DELAYED EXCHANGE VS SIMULTANEOUS EXCHANGE – DETAILED ANALYSIS
We are often asked, given a choice, would we recommend a Simultaneous Exchange or a Delayed Exchange?
Many years in the past, a Simultaneous Exchange was preferred because there were few rules or guidelines on how to safely complete a Delayed Forward Tax Deferred Exchange. However, since the IRS has now issued specific Regulations for Forward Tax Deferred Delayed Exchanges, our answer has changed.
The IRS Regulations now provide a “safe harbor” for a Forward Delayed Exchange, which is handled by a Qualified Intermediary. Safe harbor rules are fairly clear and remove much of the uncertainty about how to successfully structure a Delayed Forward Tax Deferred Exchange. There are no corresponding IRS safe harbors for Simultaneous Exchanges.

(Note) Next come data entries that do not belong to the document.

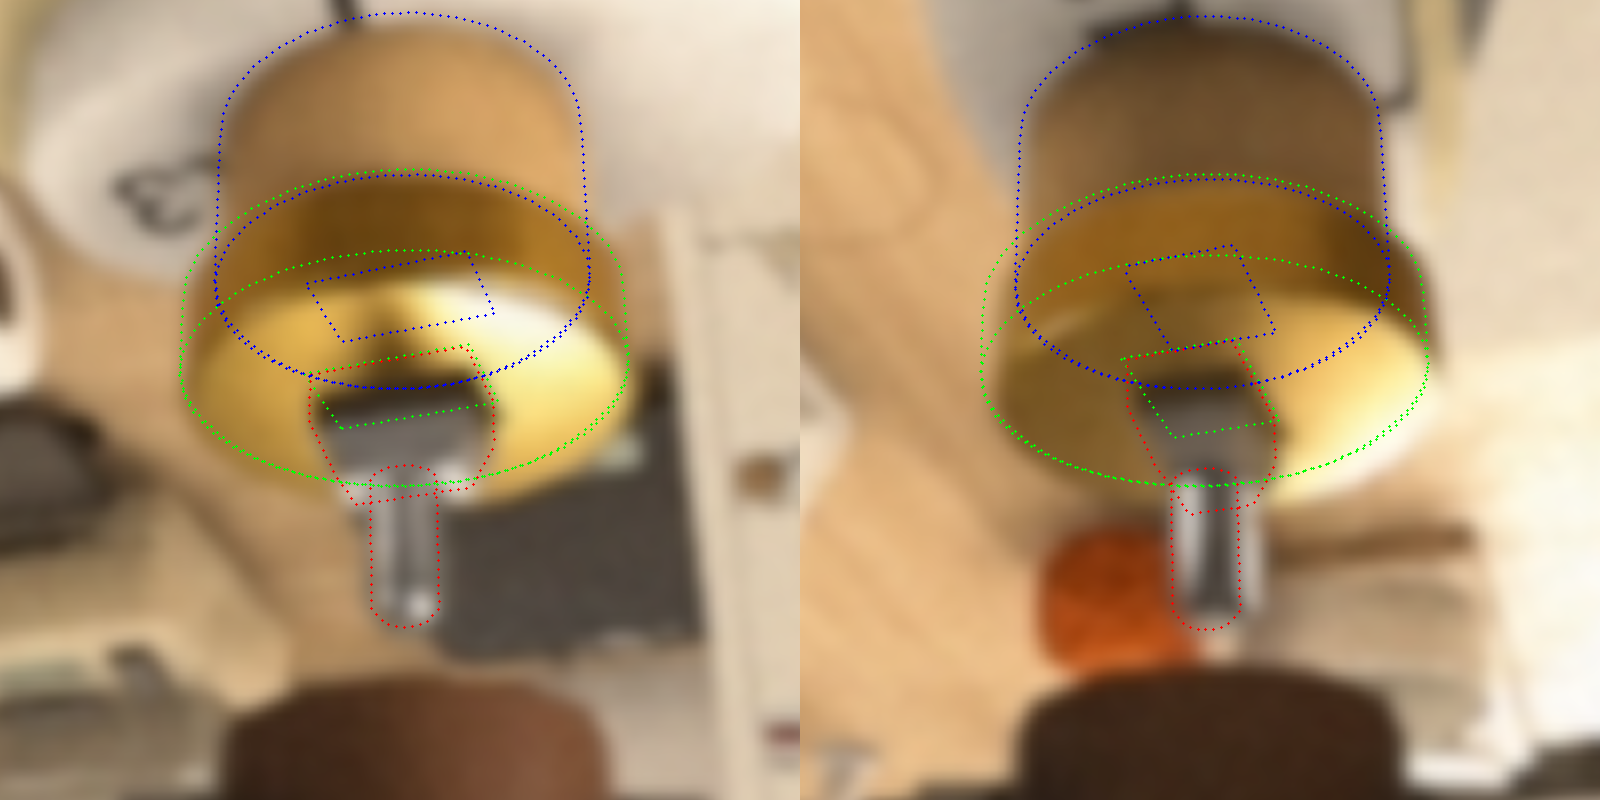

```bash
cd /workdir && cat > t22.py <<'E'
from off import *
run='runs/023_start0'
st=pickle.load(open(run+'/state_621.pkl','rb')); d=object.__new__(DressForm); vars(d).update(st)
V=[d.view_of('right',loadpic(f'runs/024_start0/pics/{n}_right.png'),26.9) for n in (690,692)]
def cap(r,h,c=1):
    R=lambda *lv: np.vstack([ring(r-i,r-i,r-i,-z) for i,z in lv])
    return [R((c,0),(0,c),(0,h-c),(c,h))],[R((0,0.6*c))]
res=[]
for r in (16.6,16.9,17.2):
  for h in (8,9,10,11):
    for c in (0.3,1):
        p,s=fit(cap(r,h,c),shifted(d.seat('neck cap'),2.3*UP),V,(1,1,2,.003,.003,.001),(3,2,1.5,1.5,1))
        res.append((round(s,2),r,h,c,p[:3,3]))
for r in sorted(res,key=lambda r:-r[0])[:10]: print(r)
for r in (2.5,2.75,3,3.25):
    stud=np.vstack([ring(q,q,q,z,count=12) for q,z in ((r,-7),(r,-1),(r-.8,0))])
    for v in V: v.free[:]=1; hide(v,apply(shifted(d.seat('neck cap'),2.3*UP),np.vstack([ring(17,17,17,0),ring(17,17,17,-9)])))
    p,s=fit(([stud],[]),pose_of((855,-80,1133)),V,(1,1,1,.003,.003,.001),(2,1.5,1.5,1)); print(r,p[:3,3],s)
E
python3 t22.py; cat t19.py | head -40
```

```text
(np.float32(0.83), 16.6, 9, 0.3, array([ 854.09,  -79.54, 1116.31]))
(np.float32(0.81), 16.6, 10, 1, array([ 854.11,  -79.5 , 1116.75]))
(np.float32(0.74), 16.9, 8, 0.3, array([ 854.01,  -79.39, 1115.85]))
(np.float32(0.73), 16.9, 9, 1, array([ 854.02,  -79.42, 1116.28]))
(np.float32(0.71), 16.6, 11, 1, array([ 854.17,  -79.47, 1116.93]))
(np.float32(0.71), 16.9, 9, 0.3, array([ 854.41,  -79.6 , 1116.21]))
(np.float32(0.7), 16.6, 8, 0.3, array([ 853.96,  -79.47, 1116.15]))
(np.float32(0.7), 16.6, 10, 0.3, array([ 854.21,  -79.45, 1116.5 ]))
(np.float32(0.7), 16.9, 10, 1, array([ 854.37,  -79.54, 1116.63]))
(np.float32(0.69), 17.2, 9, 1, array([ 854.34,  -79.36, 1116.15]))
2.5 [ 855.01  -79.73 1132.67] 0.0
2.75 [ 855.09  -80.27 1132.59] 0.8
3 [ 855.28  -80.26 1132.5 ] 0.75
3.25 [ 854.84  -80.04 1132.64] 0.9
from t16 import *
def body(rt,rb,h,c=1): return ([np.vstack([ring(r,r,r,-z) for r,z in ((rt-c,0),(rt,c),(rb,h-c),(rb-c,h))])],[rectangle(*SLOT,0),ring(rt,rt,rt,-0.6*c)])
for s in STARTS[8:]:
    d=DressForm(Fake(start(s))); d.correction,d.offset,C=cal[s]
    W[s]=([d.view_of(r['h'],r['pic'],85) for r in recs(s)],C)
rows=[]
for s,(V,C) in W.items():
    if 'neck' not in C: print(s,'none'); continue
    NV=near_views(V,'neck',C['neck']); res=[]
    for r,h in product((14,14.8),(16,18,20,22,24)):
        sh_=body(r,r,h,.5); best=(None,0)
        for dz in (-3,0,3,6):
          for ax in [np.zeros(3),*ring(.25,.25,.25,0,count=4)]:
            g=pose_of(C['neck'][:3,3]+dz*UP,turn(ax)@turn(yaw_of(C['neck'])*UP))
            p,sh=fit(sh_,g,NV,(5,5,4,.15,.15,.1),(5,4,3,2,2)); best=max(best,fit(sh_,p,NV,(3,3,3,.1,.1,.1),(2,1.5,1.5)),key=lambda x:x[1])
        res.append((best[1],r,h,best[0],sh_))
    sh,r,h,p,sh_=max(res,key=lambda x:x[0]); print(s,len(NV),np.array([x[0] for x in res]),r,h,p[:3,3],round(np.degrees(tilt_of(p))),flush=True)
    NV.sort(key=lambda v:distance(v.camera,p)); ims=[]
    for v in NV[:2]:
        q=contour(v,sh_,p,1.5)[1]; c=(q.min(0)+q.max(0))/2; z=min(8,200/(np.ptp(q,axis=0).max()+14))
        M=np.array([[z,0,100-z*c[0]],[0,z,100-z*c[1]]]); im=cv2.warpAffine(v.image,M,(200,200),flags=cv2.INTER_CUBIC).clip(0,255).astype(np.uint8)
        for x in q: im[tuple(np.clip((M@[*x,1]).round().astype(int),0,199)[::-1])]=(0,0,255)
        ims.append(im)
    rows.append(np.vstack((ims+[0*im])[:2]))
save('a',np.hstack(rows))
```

A Simultaneous Exchange is a transaction in which the disposition of the Relinquished Property and the acquisition of the Replacement Property are accomplished in mutually interdependent escrows. Closing of the Relinquished Property cannot occur without the closing of the Replacement Property and vice versa.
Because the closing of the Relinquished and Replacement Property is mutually interdependent, the buyer of the Relinquished Property and the seller of the Replacement Property must be ready to perform at the same time. It also requires more cooperation from the buyer of the Relinquished Property and for the seller of the Replacement Property than does a Delayed Forward Exchange.
In a Simultaneous Exchange, the buyer of the Relinquished Property and the seller of the Replacement Property must execute an Exchange Agreement and Escrow Instructions that tie all of the property transfers together.
The Relinquished Property and the Replacement Property, possibly being located in different counties or states, can add more complexity to a simultaneous Exchange. A Simultaneous Exchange, taking place in different counties or states and on different dates, is theoretically possible but practically difficult.
Normally, business concerns or practical problems will dictate whether the exchange will be simultaneous or delayed. Sometimes the lender providing purchase money financing or title problems on either property make the simultaneous closing of the properties impossible. The difficulty of holding a Simultaneous Exchange together greatly increases if there are multiple exchanges or multiple target properties involved. Sometimes the Exchangor is unable to find the Replacement Property before the Relinquished Property is to close making a simultaneous transaction impossible.
To cooperate in a Delayed Forward Exchange, on the other hand, the Buyer of the Relinquished Property only has to execute a Substitution Agreement accepting the Qualified Intermediary as the substituted seller of the Relinquished Property. The closing of the Relinquished Property is not tied to the closing of the Replacement Property.
To cooperate in a Delayed Exchange, the seller of the Replacement Property only has to execute a Substitution Agreement accepting the Qualified Intermediary as the substituted buyer of the Replacement Property. The closing of the Replacement Property is not tied to the closing of the Relinquished Property.
The Simultaneous Exchange has one distinct advantage over a Delayed Exchange: the Replacement Property becomes the property of the exchangor on the date of closing of the Relinquished Property. All uncertainties about future events adversely affecting the ability of the exchangor to complete the exchange are removed. Unless the Replacement Property closes; the Relinquished Property does not close.
An unsuccessful Simultaneous Exchange means that the exchangor still has the Relinquished Property. An unsuccessful Delayed Exchange means that the exchangor also has a tax liability.